Morta ieri a 96 la regina d’Inghilterra. Il suo ruolo fortemente intrecciato con la confessione anglicana, con cariche da lei vissute in maniera non puramente simbolica.
Elisabetta II d’Inghilterra, la monarca più longeva della storia in Gran Bretagna e capo titolare della Chiesa d’Inghilterra, è morta giovedì 8 settembre al Castello di Balmoral in Scozia all’età di 96 anni. Salì al trono nel 1952, ma aveva dedicato la sua vita al servizio della nazione già sei anni prima, quando era una principessa di 21 anni, nel suo primo discorso pubblico alla nazione, pronunciato dal Sud Africa: «Dichiaro innanzi a tutti voi che la mia intera vita, sia essa lunga o breve, sarà dedicata al vostro servizio e al servizio della grande famiglia imperiale alla quale tutti apparteniamo. Dio mi aiuti a mantenere il mio voto».
Quando Elisabetta fu incoronata, dopo il padre Giorgio VI, la Gran Bretagna si stava ancora riprendendo dalla Seconda Guerra Mondiale e dai pesanti bombardamenti subiti sulle sue città; Winston Churchill era primo ministro e il Paese aveva ancora un impero. L’incoronazione della giovane regina suggeriva una nuova era, come indicavano i milioni di televisori acquistati per assistere alla trasmissione in diretta della cerimonia dall’Abbazia di Westminster a Londra.
Ma l’incoronazione stessa era intrisa di tradizione e confermava l’intreccio tra monarchia e religione. La cerimonia, che risale a più di mille anni fa, prevede l’unzione del monarca, che si impegna con il popolo attraverso promesse sacre. Una di queste, quella di sostenere la religione protestante, ricorda anche le divisioni religiose del passato più prossimo.
Anche i due titoli di Difensore della Fede e Governatore Supremo della Chiesa d’Inghilterra, conferiti alla regina al momento della sua ascesa al trono, devono la loro esistenza alla storia della Riforma. Il primo fu attribuito per la prima volta a Enrico VIII da papa Leone X riconoscente per il contrasto del monarca agli insegnamenti di Martin Lutero. Enrico conservò il titolo come una sorta di sfida al papato anche dopo aver rotto con Roma, prima con Clemente VII e poi con Paolo III, per dichiararsi capo della nuova Chiesa d’Inghilterra, scismatica dal cattolicesimo.
Sua figlia, la prima Elisabetta, si autoproclamò Governatore Supremo della Chiesa d’Inghilterra, affermando che Gesù Cristo ne era il capo.
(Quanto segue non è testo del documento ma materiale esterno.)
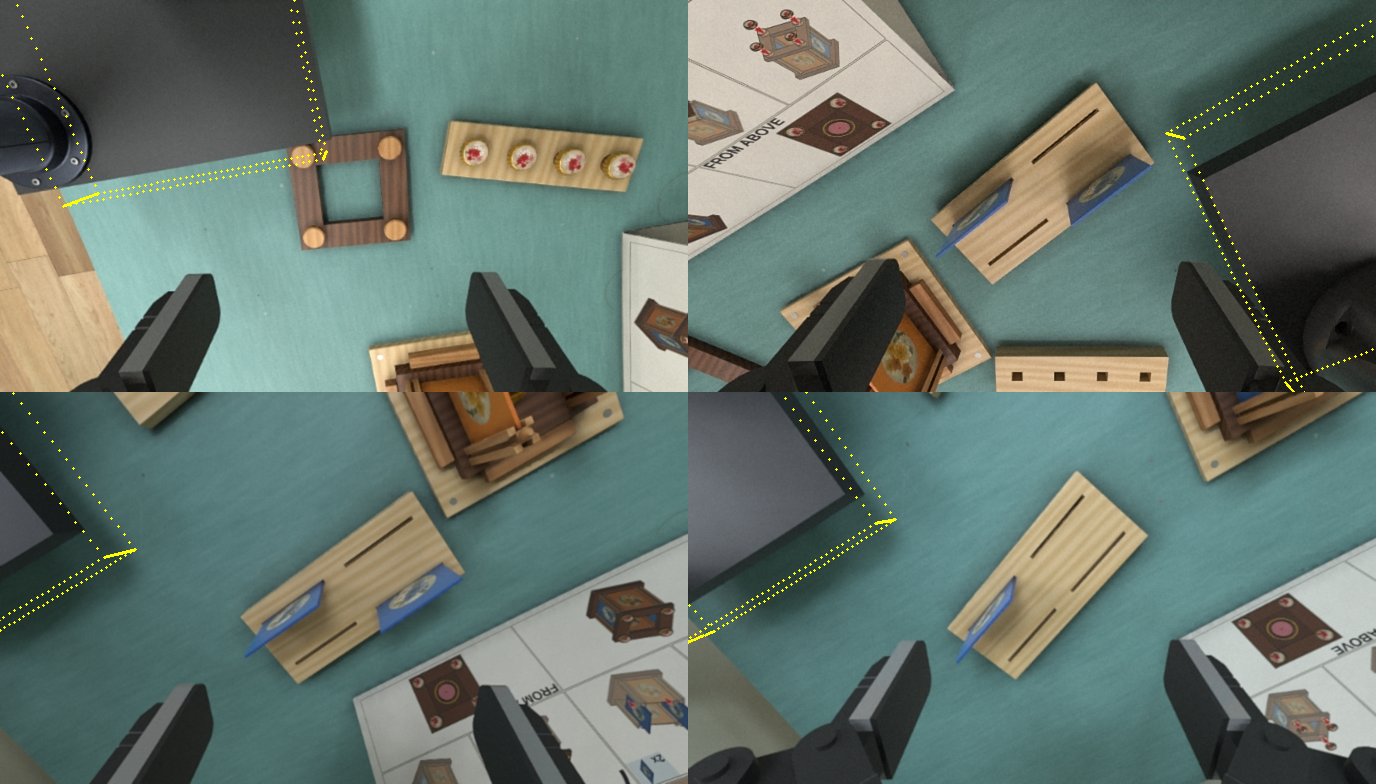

Ancora oggi, il monarca britannico mantiene l’autorità costituzionale nella Chiesa istituita, ma non la governa. La moderna Elisabetta lasciava questo compito ai vescovi, anche se si rivolgeva ai sinodi generali e manteneva un ruolo di ascolto e guida del suo primate, l’arcivescovo di Canterbury.
Ier l’attuale arcivescovo di Canterbury Justin Welby ha rilasciato una dichiarazione in cui ha evidenziato i «segni di una fede cristiana profondamente radicata» nella vita della regina: il suo coraggio anche quando ha pianto il marito, il principe Filippo, duca di Edimburgo, morto nell’aprile del 2021; il suo ricordare nei giorni più bui della pandemia COVID-19 che le tenebre non possono vincere la luce; il servizio al «suo popolo e al suo Dio».
«Come fedele discepola cristiana, e anche Governatore Supremo della Chiesa d’Inghilterra, ha vissuto la sua fede ogni giorno della sua vita. La sua fiducia in Dio e il suo profondo amore per Dio erano fondamentali nel modo in cui conduceva la sua vita – ora per ora, giorno per giorno», ha scritto Welby.
Sebbene il titolo di Difensore della Fede sia stato un titolo ereditario e poco più, Elisabetta II lo ha accolto e negli ultimi anni lo ha fatto suo, parlando apertamente della sua fede e spiegando come essa abbia costituito la struttura della sua vita.
Lo ha fatto soprattutto attraverso il suo messaggio annuale di Natale, una tradizione iniziata da suo nonno, Giorgio V, nel 1932, e continuata da suo padre: «Per me gli insegnamenti di Cristo e la mia personale responsabilità di fronte a Dio costituiscono il quadro in cui cerco di condurre la mia vita. Io, come molti di voi, ho tratto grande conforto nei momenti difficili dalle parole e dall’esempio di Cristo».